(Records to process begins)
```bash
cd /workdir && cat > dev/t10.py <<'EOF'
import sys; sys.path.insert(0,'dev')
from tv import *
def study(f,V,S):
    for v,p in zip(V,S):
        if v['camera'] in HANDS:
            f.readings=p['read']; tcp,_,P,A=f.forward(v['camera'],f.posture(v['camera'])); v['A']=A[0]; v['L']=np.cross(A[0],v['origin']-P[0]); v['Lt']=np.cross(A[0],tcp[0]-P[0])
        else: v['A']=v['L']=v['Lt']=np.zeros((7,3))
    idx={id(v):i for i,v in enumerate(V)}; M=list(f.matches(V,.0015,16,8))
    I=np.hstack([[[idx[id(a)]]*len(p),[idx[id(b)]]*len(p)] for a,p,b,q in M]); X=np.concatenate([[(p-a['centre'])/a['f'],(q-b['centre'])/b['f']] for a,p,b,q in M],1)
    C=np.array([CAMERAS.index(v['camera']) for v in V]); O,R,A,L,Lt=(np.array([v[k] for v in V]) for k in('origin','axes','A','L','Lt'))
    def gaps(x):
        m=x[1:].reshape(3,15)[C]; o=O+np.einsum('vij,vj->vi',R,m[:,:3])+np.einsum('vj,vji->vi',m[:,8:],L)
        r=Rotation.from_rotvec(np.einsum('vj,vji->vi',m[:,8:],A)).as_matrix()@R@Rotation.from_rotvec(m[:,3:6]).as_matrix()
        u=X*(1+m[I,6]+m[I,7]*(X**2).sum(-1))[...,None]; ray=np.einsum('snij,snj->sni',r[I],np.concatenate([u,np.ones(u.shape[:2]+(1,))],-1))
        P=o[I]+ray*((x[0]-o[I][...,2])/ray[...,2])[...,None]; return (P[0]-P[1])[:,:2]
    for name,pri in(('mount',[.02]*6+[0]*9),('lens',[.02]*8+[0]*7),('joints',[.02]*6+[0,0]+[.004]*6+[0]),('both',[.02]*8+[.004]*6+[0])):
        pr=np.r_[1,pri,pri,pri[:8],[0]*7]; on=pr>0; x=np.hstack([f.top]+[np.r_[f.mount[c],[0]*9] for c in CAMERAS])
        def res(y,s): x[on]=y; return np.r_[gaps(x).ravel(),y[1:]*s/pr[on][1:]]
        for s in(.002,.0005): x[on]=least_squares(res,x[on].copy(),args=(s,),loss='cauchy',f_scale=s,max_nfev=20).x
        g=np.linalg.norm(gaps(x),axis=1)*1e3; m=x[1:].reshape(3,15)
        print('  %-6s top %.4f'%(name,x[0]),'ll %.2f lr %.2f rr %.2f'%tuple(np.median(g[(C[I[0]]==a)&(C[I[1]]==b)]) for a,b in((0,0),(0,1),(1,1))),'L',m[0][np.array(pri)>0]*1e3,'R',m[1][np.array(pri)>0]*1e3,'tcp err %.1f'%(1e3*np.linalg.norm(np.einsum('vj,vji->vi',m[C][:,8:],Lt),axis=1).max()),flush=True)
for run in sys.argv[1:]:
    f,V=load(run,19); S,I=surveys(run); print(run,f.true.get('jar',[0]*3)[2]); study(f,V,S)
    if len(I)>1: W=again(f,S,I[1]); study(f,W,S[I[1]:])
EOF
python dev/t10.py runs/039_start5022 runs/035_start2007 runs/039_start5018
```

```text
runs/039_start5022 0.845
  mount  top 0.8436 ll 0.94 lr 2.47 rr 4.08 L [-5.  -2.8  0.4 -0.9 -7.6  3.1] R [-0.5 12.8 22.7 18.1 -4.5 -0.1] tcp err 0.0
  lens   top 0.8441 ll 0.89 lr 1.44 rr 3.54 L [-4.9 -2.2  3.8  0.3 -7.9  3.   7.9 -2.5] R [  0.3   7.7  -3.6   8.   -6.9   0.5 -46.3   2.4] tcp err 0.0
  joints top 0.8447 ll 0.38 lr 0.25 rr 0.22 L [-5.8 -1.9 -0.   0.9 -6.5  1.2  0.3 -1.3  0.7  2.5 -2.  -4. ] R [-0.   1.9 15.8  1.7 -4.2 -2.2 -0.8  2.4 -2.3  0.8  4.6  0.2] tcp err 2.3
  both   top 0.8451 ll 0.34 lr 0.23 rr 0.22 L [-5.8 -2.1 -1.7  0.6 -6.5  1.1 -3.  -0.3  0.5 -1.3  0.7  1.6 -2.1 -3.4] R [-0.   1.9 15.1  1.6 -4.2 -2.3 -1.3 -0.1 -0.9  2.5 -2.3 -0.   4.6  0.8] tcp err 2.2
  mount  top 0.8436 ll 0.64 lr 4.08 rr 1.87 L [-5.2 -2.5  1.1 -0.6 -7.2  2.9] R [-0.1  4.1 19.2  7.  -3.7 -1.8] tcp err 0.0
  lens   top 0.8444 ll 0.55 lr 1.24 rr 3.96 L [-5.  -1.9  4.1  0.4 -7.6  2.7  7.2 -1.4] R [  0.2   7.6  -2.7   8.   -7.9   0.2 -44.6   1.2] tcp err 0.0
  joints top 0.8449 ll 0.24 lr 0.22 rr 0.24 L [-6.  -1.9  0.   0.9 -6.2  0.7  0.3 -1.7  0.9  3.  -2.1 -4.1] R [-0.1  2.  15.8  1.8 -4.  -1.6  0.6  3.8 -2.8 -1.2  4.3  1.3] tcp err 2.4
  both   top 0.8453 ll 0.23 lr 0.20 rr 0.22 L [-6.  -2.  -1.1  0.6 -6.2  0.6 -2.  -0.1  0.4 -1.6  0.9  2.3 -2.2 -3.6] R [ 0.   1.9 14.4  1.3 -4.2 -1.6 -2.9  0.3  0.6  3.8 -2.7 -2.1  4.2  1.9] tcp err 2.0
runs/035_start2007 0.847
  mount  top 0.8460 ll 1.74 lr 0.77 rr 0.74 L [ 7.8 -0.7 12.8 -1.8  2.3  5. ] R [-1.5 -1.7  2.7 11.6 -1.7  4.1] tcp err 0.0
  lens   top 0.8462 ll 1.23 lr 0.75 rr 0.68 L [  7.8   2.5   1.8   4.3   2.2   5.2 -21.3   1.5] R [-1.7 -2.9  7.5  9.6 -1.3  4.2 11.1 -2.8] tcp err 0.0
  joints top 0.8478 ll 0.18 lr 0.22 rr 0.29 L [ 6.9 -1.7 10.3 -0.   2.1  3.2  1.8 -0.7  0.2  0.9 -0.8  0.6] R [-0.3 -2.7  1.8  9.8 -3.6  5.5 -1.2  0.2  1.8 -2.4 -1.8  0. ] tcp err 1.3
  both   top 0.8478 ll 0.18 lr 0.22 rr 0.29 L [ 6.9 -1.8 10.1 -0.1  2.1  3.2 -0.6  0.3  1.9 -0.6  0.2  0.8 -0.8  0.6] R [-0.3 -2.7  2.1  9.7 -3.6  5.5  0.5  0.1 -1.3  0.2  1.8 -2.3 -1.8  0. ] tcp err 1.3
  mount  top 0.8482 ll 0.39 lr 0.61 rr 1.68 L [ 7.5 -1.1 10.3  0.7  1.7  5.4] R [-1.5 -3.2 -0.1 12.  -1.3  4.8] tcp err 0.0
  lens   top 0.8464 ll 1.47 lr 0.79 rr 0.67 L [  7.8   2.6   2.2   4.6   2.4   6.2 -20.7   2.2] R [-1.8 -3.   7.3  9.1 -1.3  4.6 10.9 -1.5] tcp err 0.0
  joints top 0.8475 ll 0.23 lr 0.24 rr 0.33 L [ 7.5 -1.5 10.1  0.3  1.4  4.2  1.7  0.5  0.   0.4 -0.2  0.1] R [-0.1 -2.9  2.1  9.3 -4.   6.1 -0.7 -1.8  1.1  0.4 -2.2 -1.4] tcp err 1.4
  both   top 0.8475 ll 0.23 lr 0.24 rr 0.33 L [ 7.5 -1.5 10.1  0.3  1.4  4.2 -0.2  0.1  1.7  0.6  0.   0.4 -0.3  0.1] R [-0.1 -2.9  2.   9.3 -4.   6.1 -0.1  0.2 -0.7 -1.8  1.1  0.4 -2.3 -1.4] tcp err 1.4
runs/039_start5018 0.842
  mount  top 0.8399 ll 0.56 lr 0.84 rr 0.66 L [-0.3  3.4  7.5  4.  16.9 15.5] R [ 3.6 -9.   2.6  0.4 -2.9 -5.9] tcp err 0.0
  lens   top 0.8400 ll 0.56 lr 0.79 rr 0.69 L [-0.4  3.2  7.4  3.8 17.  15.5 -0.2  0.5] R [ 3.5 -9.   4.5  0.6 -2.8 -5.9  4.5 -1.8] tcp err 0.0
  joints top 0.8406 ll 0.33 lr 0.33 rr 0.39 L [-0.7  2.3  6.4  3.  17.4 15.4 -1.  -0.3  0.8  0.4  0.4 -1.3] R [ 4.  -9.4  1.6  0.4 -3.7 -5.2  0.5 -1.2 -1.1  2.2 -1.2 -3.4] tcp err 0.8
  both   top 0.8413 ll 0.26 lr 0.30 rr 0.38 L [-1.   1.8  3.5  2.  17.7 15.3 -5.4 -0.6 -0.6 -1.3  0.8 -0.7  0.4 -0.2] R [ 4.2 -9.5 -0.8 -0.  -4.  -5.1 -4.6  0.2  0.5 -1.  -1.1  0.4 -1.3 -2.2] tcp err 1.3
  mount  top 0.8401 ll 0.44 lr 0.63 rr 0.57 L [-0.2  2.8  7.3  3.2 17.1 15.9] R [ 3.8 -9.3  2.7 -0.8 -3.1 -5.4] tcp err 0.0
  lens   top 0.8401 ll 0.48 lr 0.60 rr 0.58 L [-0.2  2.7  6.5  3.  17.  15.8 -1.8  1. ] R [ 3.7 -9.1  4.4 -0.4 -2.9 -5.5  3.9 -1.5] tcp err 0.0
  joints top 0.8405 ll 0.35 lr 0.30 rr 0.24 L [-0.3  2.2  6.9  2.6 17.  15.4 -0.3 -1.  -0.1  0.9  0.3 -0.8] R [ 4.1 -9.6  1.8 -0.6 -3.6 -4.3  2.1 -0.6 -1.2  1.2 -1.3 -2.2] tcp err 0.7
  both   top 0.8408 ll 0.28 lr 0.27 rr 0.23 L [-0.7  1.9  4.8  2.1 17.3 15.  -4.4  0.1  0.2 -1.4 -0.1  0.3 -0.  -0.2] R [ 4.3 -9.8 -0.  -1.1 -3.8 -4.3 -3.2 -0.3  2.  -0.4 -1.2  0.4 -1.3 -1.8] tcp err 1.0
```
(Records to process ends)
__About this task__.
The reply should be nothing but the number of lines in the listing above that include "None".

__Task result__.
2